In 2023, Pure FM hosted multiple University and Public Radio Stations in the South Region to create a 24-Hour radio broadcast of the "Round The Clock Radio Challenge", where each station took turns to host programmes in a shared network under the name of "South Region". This was to raise some money for chosen charities in the South.

As of the end of February 2024, full 24-hour 7 days-a-week broadcasts had resumed for the first time in four years. Plans for dedicated music shows, podcasts, sports and news broadcasts among others will be returning to the station. Podcasts have also being recorded on various topics by Student Members and are kept on the Website Radio Player.

== Committee 2023/2024 ==
The Radio Station is run by the Student Volunteer Committee and members of the Pure FM University Society which is registered under the Portsmouth Student Union.

- President/Executive Director: Charlotte Lord
- Vice President/HR Director/Treasurer: Samuel Aries
- Station Manager/Secretary: Joe Levy
- Music Director: Daniel Hatfield
- Technical Director: Thomas Boxall
- Programming Director: Jayden Henry
- News and Sport Lead: Stephen Pinhorne
- Social and Outreach Director: Freya Anderson

== Awards and nominations ==

In 2008 at the Student Radio Association Conference in Bath, Ben Burrell won the first Demo Idol.
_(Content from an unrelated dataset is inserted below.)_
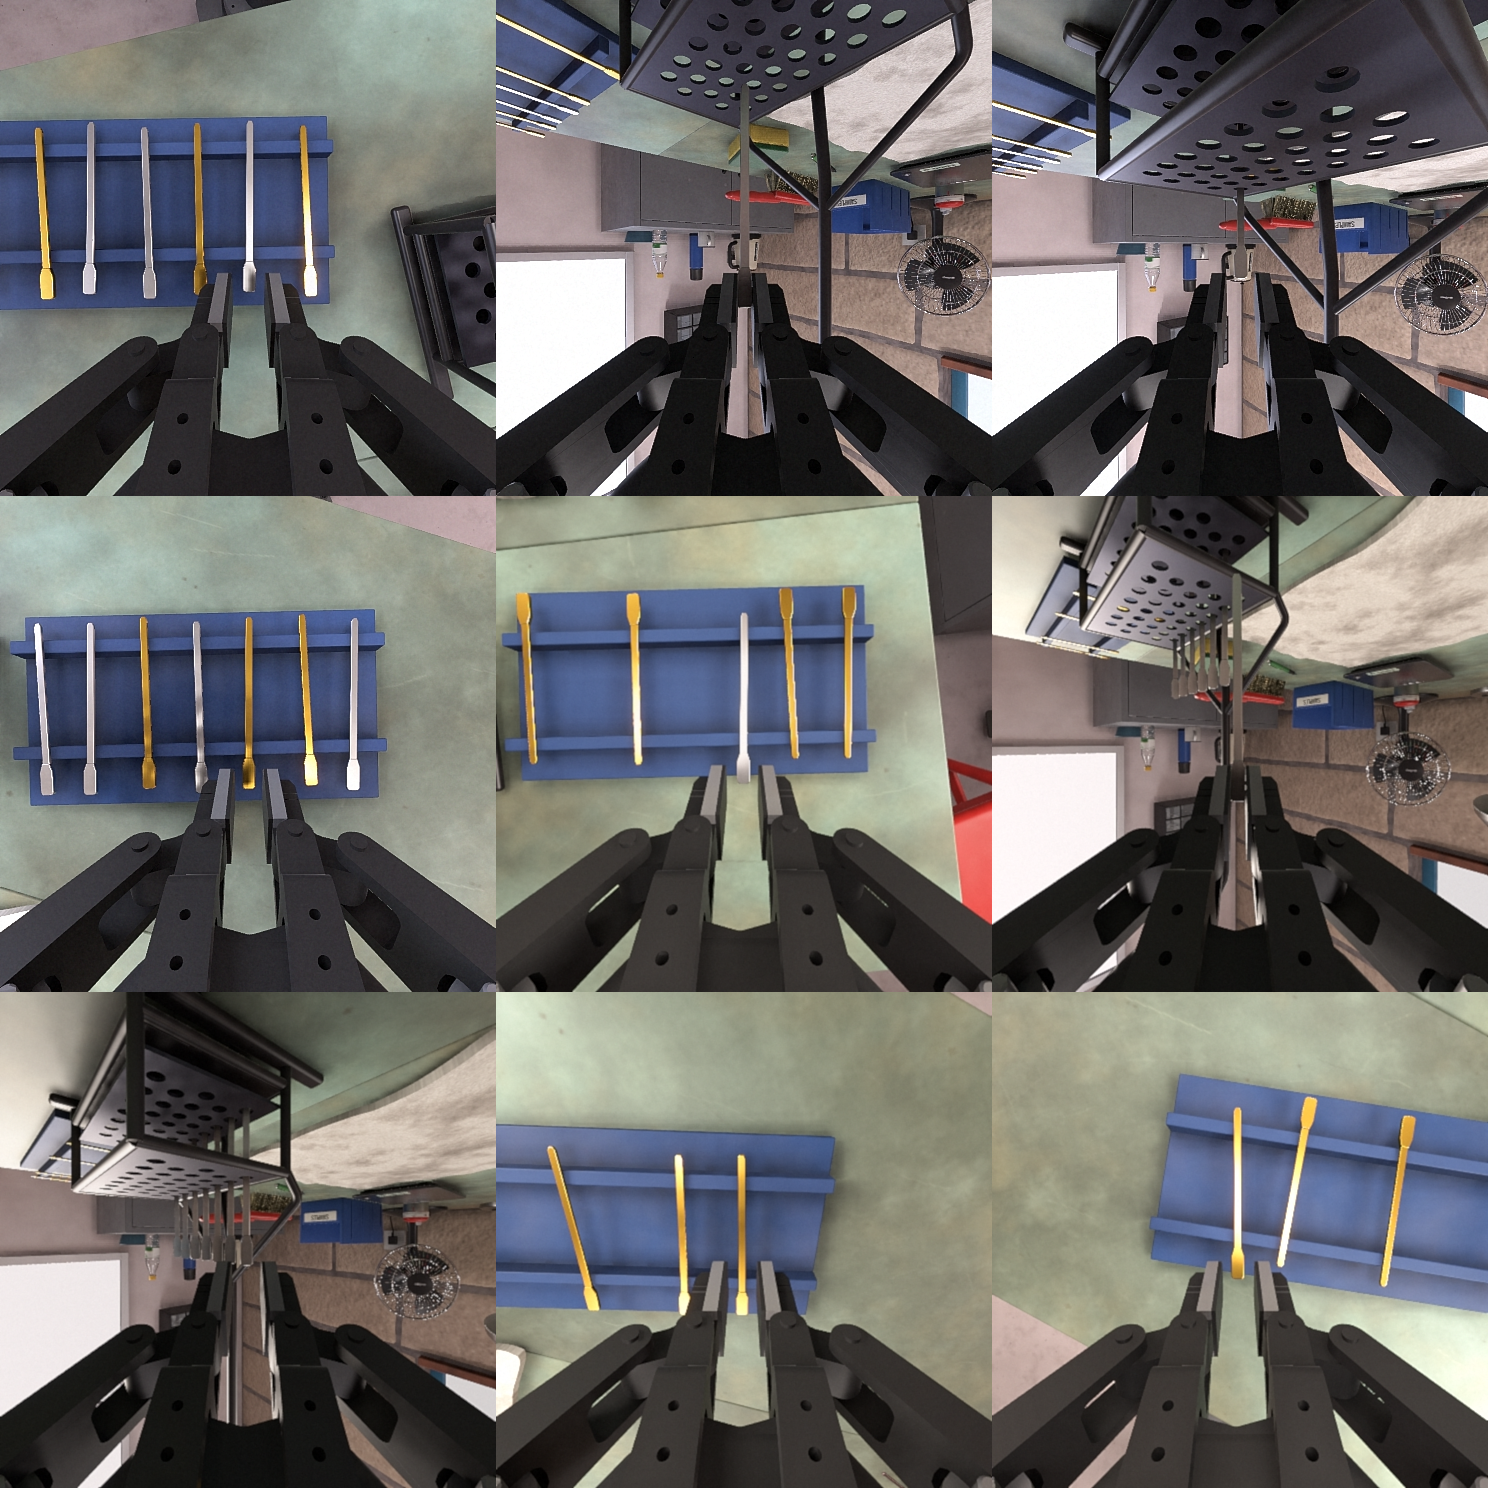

In 2012, Dan Jackson and Murray Grindon were shortlisted for the Best Entertainment Programming category at the Student Radio Awards.

In April 2013 at the Student Radio Association Conference in Leicester, Glen Scott picked up Volunteer of the Year at the I Love Student Radio Awards.

In November 2013, Glen Scott picked up the Gold Award for Best Male Presenter at the National Student Radio Awards 2013.

In 2014 at the National Student Radio Awards, Pure FM picked up their first group Gold Award for Best SRA Chart Show (presented by Glen Scott and Oliver Ing, produced by Ed Roberts).

In 2015, at the National Student Radio Awards Pure FM were shortlisted for Best SRA Chart Show (presented by Orion Brooks and Andrew Dixson, produced by Kerrie Oak and Alex Watson).

In 2016, Pure FM were nominated for "Most Improved Student Radio Station" at the I Love Student Radio Awards. Deputy Head of Music, Nelson Hylton, was also nominated for Outstanding Contribution to Student Radio.

At the National Student Radio Awards in November 2023, a programme that was broadcast during the Round the Clock Radio Challenge named "The Big Music Quiz" was awarded the Silver Award for Best Multiplatform Initiative by the Student Radio Association and the award is shared by all radio stations that were involved.